Imagine the United States as a person, always staring down at their feet instead of looking up. A little advice, U.S.: there's a big pulsing world out there, and sometimes, those other countries get things right.
I did some checking, trying to find a successful health care system somewhere in the world based primarily on privatization. I found nothing. Countries with the most coverage, lowest costs and highest patient satisfaction rely on nationalization.
England, for instance, is almost entirely nationalized, funding its health care system through taxes and government subsidies. The program also saves money through lower administration costs and lower salaries. A well-paid doctor in England will make about $100,000 to $150,000 a year compared to triple the income for the same doctor in America.
Imagine feeling a pain in your stomach or suffering a sports injury without the always-agonizing internal argument: "Can I afford to go to the doctor?" In England, France, Germany, Taiwan and many other industrialized countries, this question never pops up.

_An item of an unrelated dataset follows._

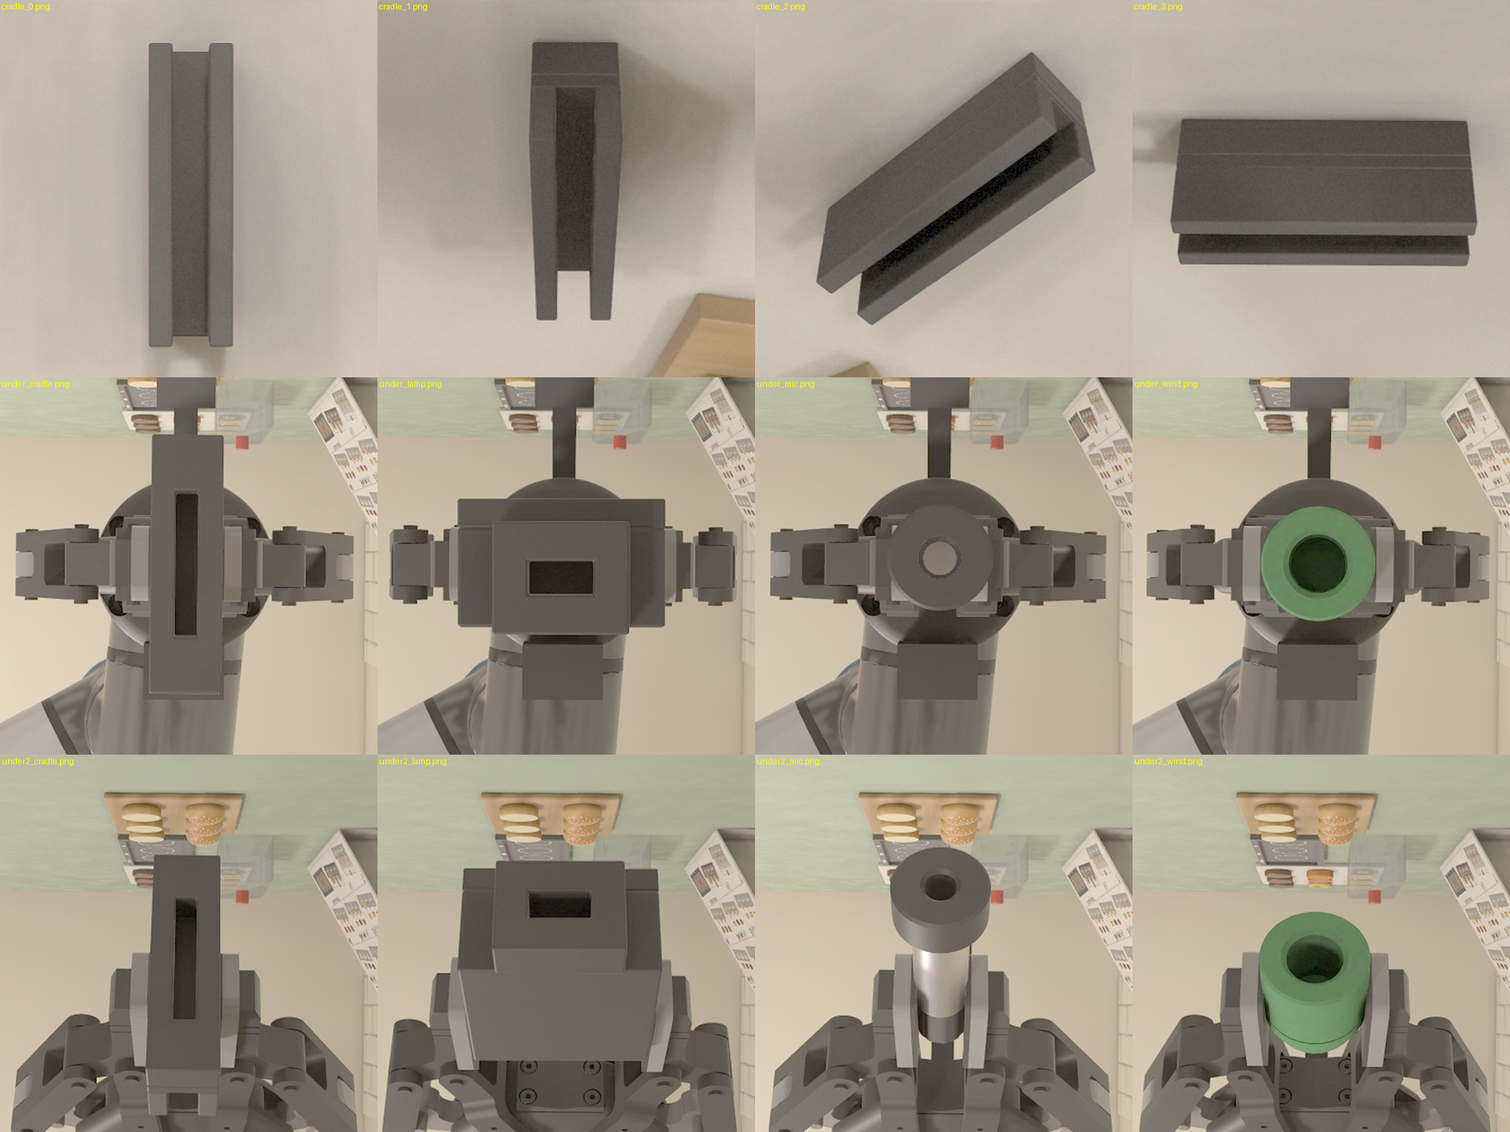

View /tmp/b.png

Though the national systems above are good, they are not perfect. As Brinley Bruton writes in a recent MSNBC article, some of the care in British hospitals
is lacking because hospitals are understaffed and overpopulated. But in the end, Bruton's needs were taken care of; attendance outweighs convenience.
If you want luxury, pampering from doctors and nurses, you're going to have to pay for it. But something you'll never ever have to deal with in any of the countries mentioned is bankruptcy due to medical costs. If you stopped a person on the street in London or Paris and talked with them about medicallyinduced bankruptcy, they'd laugh or stare at you as if you were a nut.
According to a 2005 Washington Post article, "every 30 seconds in the United States, someone files for bankruptcy in the aftermath of a serious health problem."
Medical bankruptcy for Americans is absolutely possible, while to the French and British and many other nations it is absolutely absurd. To offer some perspective, a year ago in France there was a public outcry over the notion of adding a non-reimbursable .5 Euro (approximately $1 U.S.) fee to drug packets and non-traditional forms of therapy. One dollar? We would love this kind of problem.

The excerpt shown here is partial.